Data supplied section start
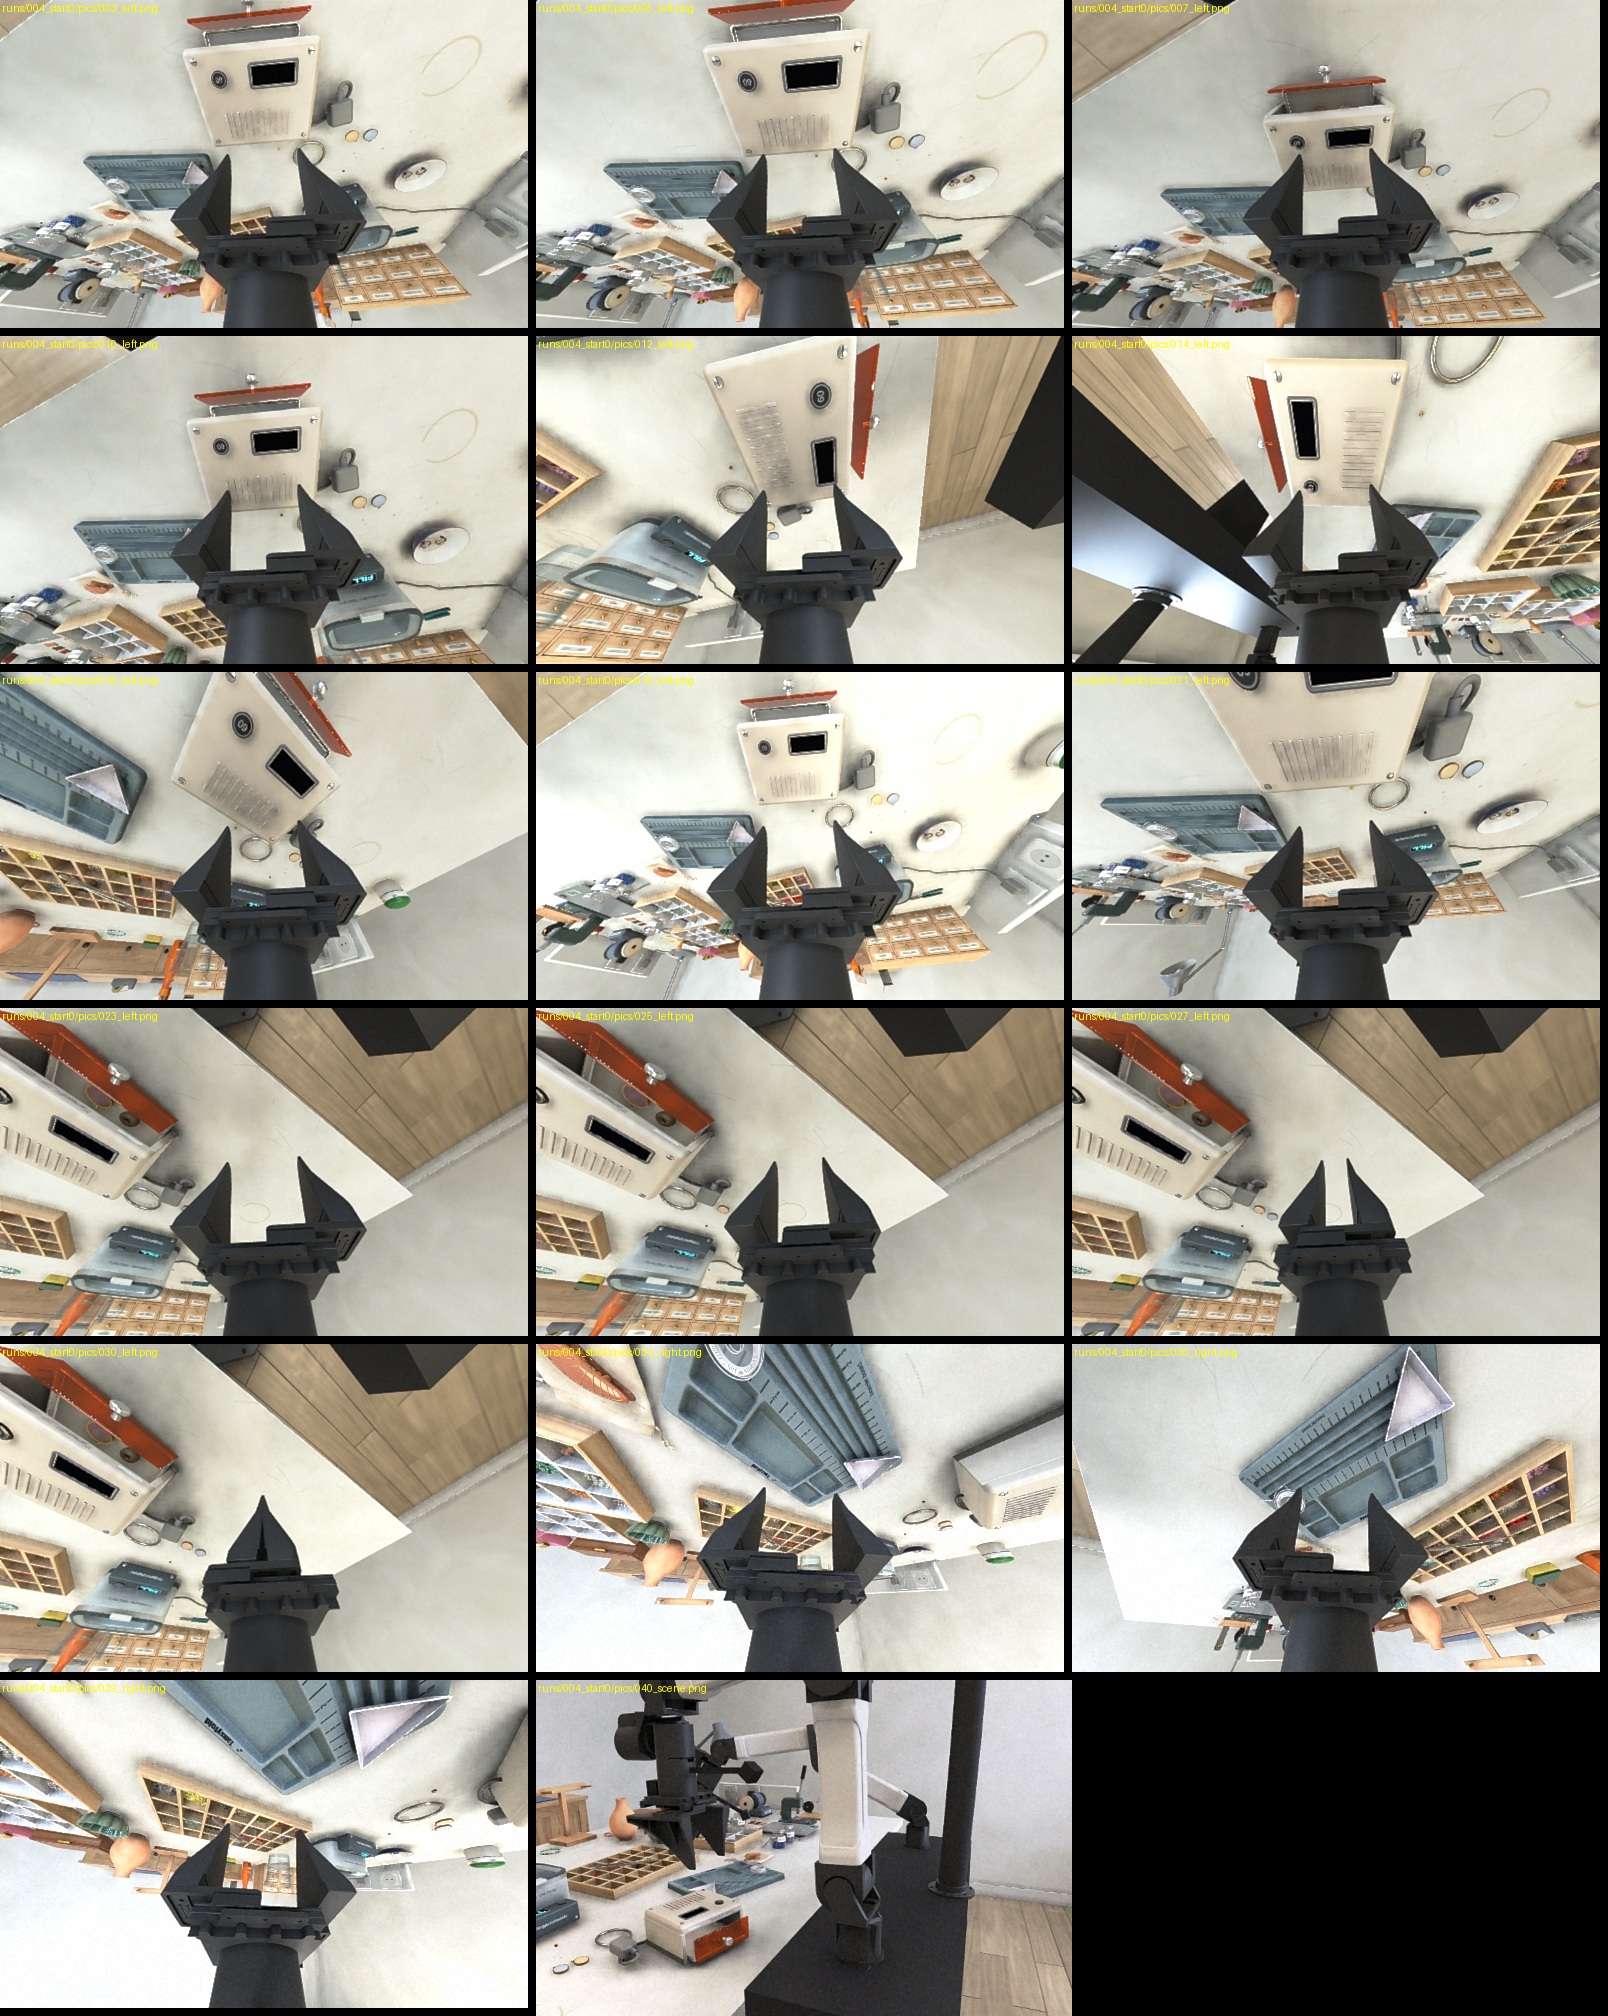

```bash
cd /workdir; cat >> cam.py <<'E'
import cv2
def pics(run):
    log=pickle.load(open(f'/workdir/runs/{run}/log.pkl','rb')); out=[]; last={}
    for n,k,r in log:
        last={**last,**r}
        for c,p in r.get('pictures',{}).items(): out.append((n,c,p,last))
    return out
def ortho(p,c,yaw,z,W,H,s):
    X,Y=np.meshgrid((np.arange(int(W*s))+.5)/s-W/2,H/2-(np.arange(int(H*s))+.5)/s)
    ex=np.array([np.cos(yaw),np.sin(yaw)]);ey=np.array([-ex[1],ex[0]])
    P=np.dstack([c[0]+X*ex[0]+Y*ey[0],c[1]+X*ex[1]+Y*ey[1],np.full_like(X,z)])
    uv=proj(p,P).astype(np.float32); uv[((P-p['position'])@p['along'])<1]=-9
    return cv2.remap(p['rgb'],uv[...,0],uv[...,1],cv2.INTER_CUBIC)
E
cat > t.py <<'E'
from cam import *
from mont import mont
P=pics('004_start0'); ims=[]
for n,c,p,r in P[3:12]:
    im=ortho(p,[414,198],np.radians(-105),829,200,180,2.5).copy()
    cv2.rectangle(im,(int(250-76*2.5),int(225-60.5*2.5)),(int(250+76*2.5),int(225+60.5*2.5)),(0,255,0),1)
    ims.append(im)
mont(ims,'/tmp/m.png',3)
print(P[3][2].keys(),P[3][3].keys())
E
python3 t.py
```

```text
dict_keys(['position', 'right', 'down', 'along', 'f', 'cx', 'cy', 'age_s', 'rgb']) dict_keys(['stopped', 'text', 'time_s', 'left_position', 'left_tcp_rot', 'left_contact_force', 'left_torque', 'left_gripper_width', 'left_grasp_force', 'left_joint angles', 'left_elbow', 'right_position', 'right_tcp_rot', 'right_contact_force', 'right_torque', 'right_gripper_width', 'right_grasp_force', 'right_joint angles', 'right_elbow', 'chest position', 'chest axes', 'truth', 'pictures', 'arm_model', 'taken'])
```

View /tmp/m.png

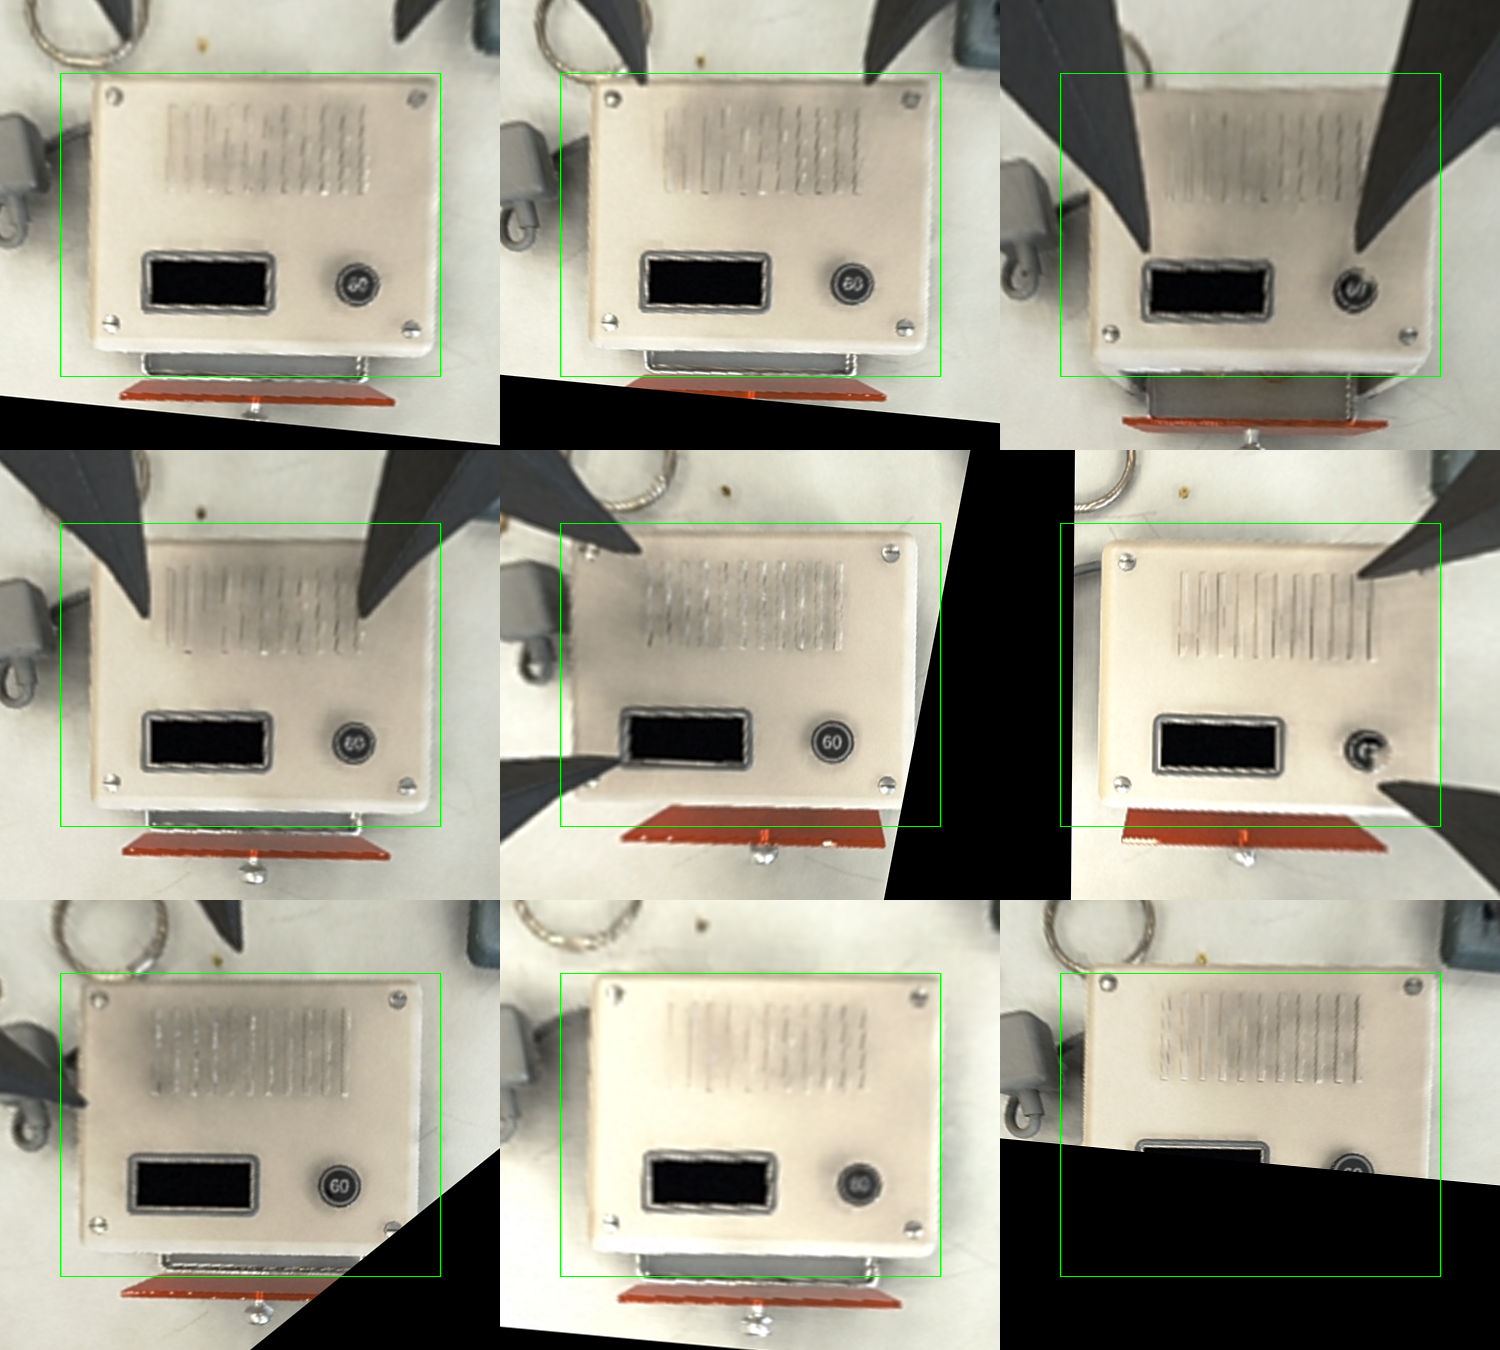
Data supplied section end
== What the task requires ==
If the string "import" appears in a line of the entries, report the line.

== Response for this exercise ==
import cv2
from cam import *
from mont import mont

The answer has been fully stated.